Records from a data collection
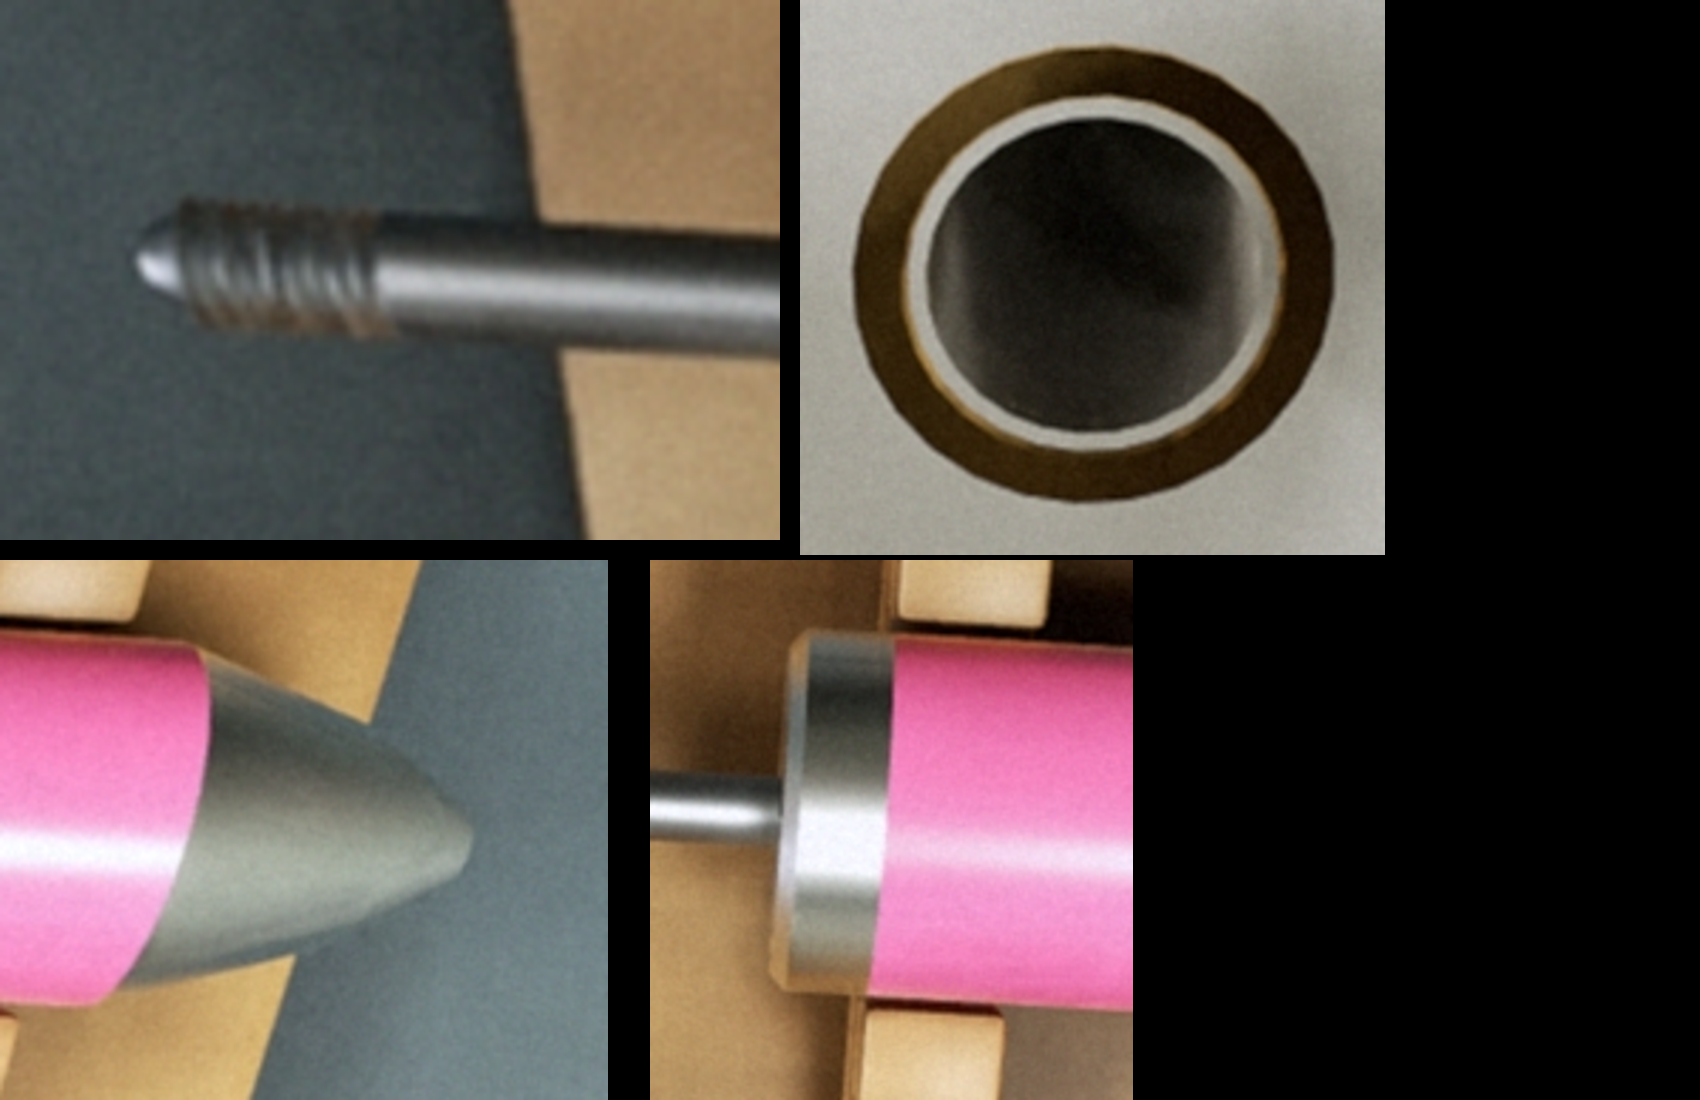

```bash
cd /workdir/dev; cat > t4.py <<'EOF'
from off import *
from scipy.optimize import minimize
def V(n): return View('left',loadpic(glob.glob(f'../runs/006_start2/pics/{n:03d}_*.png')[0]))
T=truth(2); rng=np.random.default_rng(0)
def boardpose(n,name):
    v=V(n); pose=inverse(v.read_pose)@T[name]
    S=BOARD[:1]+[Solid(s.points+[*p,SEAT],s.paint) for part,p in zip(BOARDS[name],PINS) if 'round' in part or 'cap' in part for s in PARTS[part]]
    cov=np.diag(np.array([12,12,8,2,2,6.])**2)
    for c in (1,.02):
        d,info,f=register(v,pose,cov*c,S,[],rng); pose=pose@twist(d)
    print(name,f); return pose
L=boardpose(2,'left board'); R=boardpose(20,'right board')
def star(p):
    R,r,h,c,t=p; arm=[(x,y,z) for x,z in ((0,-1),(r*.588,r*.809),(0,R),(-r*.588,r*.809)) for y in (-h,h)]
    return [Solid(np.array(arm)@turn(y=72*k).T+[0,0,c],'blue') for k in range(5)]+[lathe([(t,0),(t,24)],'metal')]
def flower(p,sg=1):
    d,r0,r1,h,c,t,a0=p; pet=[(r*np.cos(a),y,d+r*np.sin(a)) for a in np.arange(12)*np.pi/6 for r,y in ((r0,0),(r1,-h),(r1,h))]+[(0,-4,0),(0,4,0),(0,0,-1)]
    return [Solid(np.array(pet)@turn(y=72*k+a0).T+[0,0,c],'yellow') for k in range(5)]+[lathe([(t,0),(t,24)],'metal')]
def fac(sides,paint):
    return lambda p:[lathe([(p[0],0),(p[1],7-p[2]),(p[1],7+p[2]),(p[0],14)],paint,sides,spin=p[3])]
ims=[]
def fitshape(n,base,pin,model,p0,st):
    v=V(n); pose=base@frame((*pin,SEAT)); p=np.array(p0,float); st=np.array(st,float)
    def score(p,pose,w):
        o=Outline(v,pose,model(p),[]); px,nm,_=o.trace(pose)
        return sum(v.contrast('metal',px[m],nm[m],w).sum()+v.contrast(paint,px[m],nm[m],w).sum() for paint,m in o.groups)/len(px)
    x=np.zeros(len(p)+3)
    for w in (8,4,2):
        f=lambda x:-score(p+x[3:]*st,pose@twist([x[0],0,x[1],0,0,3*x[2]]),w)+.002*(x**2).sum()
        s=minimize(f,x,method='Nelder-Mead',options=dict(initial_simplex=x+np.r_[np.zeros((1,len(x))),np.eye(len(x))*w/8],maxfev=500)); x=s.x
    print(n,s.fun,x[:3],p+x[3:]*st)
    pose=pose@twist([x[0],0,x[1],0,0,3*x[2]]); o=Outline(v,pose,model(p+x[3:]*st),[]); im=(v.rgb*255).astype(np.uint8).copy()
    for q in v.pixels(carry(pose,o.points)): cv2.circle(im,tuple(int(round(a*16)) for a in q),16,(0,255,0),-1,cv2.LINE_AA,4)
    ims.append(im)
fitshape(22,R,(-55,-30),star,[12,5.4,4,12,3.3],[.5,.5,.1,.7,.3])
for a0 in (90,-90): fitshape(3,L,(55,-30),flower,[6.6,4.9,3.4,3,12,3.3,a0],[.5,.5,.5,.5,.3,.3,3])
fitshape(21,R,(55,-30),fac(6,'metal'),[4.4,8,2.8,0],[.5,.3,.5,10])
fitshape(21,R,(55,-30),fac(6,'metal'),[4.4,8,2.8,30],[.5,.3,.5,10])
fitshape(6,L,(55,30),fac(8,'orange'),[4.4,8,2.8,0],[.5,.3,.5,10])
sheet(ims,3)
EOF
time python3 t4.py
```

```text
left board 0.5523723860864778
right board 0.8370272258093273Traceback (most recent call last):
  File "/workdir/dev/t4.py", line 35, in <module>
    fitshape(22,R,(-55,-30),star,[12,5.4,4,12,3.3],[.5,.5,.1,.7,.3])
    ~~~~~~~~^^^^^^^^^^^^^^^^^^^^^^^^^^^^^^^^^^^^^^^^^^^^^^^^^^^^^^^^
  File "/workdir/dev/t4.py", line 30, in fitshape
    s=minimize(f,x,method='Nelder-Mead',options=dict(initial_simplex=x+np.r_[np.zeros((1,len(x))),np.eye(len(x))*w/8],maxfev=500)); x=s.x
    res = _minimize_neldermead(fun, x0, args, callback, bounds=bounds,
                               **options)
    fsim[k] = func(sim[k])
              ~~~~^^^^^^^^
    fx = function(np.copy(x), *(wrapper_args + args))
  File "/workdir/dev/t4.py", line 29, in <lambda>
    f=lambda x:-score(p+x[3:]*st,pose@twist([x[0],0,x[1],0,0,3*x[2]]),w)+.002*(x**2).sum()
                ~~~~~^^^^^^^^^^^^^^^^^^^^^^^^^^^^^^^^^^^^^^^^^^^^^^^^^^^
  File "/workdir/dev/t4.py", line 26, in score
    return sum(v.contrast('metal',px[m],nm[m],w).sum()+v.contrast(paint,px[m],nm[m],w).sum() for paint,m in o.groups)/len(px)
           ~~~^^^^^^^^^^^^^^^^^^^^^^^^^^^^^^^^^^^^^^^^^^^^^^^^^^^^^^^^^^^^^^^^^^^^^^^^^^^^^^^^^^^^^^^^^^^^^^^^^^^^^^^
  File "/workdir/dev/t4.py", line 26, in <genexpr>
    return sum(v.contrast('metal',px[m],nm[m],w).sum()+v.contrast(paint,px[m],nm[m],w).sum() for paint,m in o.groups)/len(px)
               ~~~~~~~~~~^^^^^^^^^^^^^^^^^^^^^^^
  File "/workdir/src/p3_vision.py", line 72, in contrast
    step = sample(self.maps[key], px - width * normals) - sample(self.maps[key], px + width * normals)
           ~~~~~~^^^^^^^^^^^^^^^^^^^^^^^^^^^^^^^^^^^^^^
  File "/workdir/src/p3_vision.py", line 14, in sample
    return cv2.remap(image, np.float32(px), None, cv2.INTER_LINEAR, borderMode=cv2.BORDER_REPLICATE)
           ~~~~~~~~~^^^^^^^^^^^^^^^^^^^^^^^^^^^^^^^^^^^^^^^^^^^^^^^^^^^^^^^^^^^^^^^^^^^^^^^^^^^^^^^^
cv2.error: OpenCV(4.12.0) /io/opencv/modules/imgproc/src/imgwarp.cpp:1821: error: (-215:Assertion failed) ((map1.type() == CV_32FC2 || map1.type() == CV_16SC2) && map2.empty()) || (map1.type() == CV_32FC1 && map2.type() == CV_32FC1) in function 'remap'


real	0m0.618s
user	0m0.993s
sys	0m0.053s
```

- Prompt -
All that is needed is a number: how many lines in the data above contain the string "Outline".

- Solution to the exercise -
2